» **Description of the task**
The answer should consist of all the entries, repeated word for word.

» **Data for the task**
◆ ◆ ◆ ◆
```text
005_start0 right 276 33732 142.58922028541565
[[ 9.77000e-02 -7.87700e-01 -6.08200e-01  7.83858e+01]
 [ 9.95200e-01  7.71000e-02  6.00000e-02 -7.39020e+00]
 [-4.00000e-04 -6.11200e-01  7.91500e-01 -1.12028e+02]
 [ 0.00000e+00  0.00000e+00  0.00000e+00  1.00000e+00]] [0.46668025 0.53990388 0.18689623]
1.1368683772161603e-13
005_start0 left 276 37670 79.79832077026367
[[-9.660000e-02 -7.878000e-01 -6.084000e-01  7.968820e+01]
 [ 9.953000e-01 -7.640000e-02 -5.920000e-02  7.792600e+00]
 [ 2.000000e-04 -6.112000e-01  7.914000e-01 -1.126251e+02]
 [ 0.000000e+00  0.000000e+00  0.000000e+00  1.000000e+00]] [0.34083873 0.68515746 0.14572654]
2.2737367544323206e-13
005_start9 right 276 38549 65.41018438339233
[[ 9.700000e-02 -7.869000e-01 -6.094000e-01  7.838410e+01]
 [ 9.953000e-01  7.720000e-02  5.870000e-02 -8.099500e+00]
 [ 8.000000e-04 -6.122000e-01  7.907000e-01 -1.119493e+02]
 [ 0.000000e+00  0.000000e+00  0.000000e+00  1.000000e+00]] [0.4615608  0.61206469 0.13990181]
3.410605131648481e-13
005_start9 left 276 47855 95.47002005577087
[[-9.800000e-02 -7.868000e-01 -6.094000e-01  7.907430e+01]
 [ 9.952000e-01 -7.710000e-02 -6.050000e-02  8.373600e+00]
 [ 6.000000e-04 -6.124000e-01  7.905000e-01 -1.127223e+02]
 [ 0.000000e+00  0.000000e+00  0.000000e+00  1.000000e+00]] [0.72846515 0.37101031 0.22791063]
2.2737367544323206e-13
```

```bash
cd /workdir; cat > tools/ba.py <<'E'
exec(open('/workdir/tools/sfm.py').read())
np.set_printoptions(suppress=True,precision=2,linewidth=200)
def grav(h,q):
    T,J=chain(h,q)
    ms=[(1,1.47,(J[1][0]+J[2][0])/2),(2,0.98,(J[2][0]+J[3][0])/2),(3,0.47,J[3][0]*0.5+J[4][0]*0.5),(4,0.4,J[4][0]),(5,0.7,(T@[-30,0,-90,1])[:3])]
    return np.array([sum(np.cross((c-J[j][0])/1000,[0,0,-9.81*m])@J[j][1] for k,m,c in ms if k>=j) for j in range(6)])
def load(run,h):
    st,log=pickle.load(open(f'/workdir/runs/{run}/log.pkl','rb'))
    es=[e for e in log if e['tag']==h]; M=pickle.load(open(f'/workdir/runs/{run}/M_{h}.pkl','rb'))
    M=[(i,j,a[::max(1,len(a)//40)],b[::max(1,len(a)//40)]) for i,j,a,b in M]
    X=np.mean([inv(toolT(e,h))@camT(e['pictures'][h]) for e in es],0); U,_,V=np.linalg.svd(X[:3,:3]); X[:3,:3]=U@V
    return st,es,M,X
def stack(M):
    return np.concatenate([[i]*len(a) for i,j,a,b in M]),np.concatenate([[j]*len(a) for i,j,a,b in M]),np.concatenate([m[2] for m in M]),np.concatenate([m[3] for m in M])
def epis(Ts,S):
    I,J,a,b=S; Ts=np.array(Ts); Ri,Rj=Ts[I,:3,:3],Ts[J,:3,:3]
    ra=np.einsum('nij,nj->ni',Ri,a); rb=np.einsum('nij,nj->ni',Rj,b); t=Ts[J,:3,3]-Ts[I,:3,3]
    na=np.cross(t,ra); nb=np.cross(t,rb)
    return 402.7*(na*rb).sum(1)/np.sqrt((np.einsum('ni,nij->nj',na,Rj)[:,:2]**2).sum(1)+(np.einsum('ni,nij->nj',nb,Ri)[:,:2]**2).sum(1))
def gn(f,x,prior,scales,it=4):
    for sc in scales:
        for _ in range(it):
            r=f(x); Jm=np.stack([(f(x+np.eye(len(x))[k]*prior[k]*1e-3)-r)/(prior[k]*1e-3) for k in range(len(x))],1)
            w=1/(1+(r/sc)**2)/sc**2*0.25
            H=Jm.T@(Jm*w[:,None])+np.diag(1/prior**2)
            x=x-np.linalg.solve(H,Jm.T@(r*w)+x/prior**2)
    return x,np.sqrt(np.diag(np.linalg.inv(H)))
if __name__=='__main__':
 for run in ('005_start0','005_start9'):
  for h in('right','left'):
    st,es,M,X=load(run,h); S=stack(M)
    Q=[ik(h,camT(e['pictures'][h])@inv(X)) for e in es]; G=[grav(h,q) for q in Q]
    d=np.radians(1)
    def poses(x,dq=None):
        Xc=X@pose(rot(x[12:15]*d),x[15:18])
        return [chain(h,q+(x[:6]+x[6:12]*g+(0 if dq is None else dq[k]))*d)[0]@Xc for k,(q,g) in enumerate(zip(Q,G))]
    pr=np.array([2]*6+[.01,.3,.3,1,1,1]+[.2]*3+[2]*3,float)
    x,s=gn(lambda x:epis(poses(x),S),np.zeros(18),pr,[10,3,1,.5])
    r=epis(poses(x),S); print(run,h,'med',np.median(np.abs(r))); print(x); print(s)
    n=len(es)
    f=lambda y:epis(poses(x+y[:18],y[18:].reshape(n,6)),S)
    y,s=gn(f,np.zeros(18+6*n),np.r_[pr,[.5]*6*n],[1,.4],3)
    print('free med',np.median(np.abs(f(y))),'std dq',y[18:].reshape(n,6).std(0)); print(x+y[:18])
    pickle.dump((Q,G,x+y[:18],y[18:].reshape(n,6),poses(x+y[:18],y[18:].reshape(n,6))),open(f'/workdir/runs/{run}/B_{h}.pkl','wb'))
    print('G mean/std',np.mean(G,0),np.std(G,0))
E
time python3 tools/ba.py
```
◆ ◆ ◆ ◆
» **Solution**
```text
005_start0 right 276 33732 142.58922028541565
[[ 9.77000e-02 -7.87700e-01 -6.08200e-01  7.83858e+01]
 [ 9.95200e-01  7.71000e-02  6.00000e-02 -7.39020e+00]
 [-4.00000e-04 -6.11200e-01  7.91500e-01 -1.12028e+02]
 [ 0.00000e+00  0.00000e+00  0.00000e+00  1.00000e+00]] [0.46668025 0.53990388 0.18689623]
1.1368683772161603e-13
005_start0 left 276 37670 79.79832077026367
[[-9.660000e-02 -7.878000e-01 -6.084000e-01  7.968820e+01]
 [ 9.953000e-01 -7.640000e-02 -5.920000e-02  7.792600e+00]
 [ 2.000000e-04 -6.112000e-01  7.914000e-01 -1.126251e+02]
 [ 0.000000e+00  0.000000e+00  0.000000e+00  1.000000e+00]] [0.34083873 0.68515746 0.14572654]
2.2737367544323206e-13
005_start9 right 276 38549 65.41018438339233
[[ 9.700000e-02 -7.869000e-01 -6.094000e-01  7.838410e+01]
 [ 9.953000e-01  7.720000e-02  5.870000e-02 -8.099500e+00]
 [ 8.000000e-04 -6.122000e-01  7.907000e-01 -1.119493e+02]
 [ 0.000000e+00  0.000000e+00  0.000000e+00  1.000000e+00]] [0.4615608  0.61206469 0.13990181]
3.410605131648481e-13
005_start9 left 276 47855 95.47002005577087
[[-9.800000e-02 -7.868000e-01 -6.094000e-01  7.907430e+01]
 [ 9.952000e-01 -7.710000e-02 -6.050000e-02  8.373600e+00]
 [ 6.000000e-04 -6.124000e-01  7.905000e-01 -1.127223e+02]
 [ 0.000000e+00  0.000000e+00  0.000000e+00  1.000000e+00]] [0.72846515 0.37101031 0.22791063]
2.2737367544323206e-13
```

```bash
cd /workdir; cat > tools/ba.py <<'E'
exec(open('/workdir/tools/sfm.py').read())
np.set_printoptions(suppress=True,precision=2,linewidth=200)
def grav(h,q):
    T,J=chain(h,q)
    ms=[(1,1.47,(J[1][0]+J[2][0])/2),(2,0.98,(J[2][0]+J[3][0])/2),(3,0.47,J[3][0]*0.5+J[4][0]*0.5),(4,0.4,J[4][0]),(5,0.7,(T@[-30,0,-90,1])[:3])]
    return np.array([sum(np.cross((c-J[j][0])/1000,[0,0,-9.81*m])@J[j][1] for k,m,c in ms if k>=j) for j in range(6)])
def load(run,h):
    st,log=pickle.load(open(f'/workdir/runs/{run}/log.pkl','rb'))
    es=[e for e in log if e['tag']==h]; M=pickle.load(open(f'/workdir/runs/{run}/M_{h}.pkl','rb'))
    M=[(i,j,a[::max(1,len(a)//40)],b[::max(1,len(a)//40)]) for i,j,a,b in M]
    X=np.mean([inv(toolT(e,h))@camT(e['pictures'][h]) for e in es],0); U,_,V=np.linalg.svd(X[:3,:3]); X[:3,:3]=U@V
    return st,es,M,X
def stack(M):
    return np.concatenate([[i]*len(a) for i,j,a,b in M]),np.concatenate([[j]*len(a) for i,j,a,b in M]),np.concatenate([m[2] for m in M]),np.concatenate([m[3] for m in M])
def epis(Ts,S):
    I,J,a,b=S; Ts=np.array(Ts); Ri,Rj=Ts[I,:3,:3],Ts[J,:3,:3]
    ra=np.einsum('nij,nj->ni',Ri,a); rb=np.einsum('nij,nj->ni',Rj,b); t=Ts[J,:3,3]-Ts[I,:3,3]
    na=np.cross(t,ra); nb=np.cross(t,rb)
    return 402.7*(na*rb).sum(1)/np.sqrt((np.einsum('ni,nij->nj',na,Rj)[:,:2]**2).sum(1)+(np.einsum('ni,nij->nj',nb,Ri)[:,:2]**2).sum(1))
def gn(f,x,prior,scales,it=4):
    for sc in scales:
        for _ in range(it):
            r=f(x); Jm=np.stack([(f(x+np.eye(len(x))[k]*prior[k]*1e-3)-r)/(prior[k]*1e-3) for k in range(len(x))],1)
            w=1/(1+(r/sc)**2)/sc**2*0.25
            H=Jm.T@(Jm*w[:,None])+np.diag(1/prior**2)
            x=x-np.linalg.solve(H,Jm.T@(r*w)+x/prior**2)
    return x,np.sqrt(np.diag(np.linalg.inv(H)))
if __name__=='__main__':
 for run in ('005_start0','005_start9'):
  for h in('right','left'):
    st,es,M,X=load(run,h); S=stack(M)
    Q=[ik(h,camT(e['pictures'][h])@inv(X)) for e in es]; G=[grav(h,q) for q in Q]
    d=np.radians(1)
    def poses(x,dq=None):
        Xc=X@pose(rot(x[12:15]*d),x[15:18])
        return [chain(h,q+(x[:6]+x[6:12]*g+(0 if dq is None else dq[k]))*d)[0]@Xc for k,(q,g) in enumerate(zip(Q,G))]
    pr=np.array([2]*6+[.01,.3,.3,1,1,1]+[.2]*3+[2]*3,float)
    x,s=gn(lambda x:epis(poses(x),S),np.zeros(18),pr,[10,3,1,.5])
    r=epis(poses(x),S); print(run,h,'med',np.median(np.abs(r))); print(x); print(s)
    n=len(es)
    f=lambda y:epis(poses(x+y[:18],y[18:].reshape(n,6)),S)
    y,s=gn(f,np.zeros(18+6*n),np.r_[pr,[.5]*6*n],[1,.4],3)
    print('free med',np.median(np.abs(f(y))),'std dq',y[18:].reshape(n,6).std(0)); print(x+y[:18])
    pickle.dump((Q,G,x+y[:18],y[18:].reshape(n,6),poses(x+y[:18],y[18:].reshape(n,6))),open(f'/workdir/runs/{run}/B_{h}.pkl','wb'))
    print('G mean/std',np.mean(G,0),np.std(G,0))
E
time python3 tools/ba.py
```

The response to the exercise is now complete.